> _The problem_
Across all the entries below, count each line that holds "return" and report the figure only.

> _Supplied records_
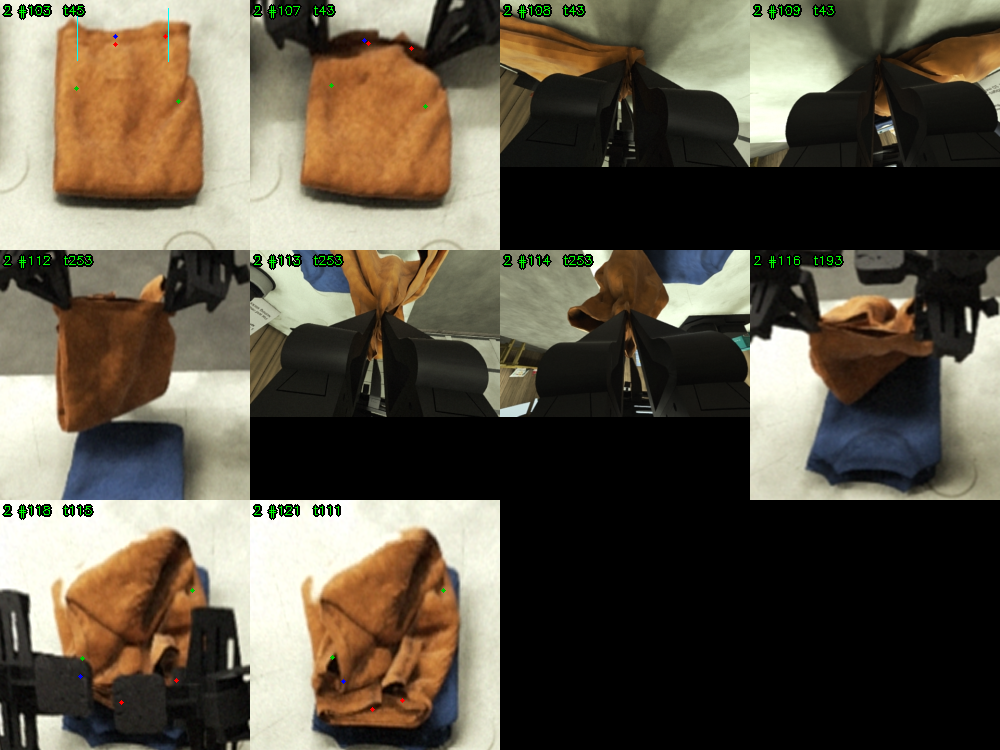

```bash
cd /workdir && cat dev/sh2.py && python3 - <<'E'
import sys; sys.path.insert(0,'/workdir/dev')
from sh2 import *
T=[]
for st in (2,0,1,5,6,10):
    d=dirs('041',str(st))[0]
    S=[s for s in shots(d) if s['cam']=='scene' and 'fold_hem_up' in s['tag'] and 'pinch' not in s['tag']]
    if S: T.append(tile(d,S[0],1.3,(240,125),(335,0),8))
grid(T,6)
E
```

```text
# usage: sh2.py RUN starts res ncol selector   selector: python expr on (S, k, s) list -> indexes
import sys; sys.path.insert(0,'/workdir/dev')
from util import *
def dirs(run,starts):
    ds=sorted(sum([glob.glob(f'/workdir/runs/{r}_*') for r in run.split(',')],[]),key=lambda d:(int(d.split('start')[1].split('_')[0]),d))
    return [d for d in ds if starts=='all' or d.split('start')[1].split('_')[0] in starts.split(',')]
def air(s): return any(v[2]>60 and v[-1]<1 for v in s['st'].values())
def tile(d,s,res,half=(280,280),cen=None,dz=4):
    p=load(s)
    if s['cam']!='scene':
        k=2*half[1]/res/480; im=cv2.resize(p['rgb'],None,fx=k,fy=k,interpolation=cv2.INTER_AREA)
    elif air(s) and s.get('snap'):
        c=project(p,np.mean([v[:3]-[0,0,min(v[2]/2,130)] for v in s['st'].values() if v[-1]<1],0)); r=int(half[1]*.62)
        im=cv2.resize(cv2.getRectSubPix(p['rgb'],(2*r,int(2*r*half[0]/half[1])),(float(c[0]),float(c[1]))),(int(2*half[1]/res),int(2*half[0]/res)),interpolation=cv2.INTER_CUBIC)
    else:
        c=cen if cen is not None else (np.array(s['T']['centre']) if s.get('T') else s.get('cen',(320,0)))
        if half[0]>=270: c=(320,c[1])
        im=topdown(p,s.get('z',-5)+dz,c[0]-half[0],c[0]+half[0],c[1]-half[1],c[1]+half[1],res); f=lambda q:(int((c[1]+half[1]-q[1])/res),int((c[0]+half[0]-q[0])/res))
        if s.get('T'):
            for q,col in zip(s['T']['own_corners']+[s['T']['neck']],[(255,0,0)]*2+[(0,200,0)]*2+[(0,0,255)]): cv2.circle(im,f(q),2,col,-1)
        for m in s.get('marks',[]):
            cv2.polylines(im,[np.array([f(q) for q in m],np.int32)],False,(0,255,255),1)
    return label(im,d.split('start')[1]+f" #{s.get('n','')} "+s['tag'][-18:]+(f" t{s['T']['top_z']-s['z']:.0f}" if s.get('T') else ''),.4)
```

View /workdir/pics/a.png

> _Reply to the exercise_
3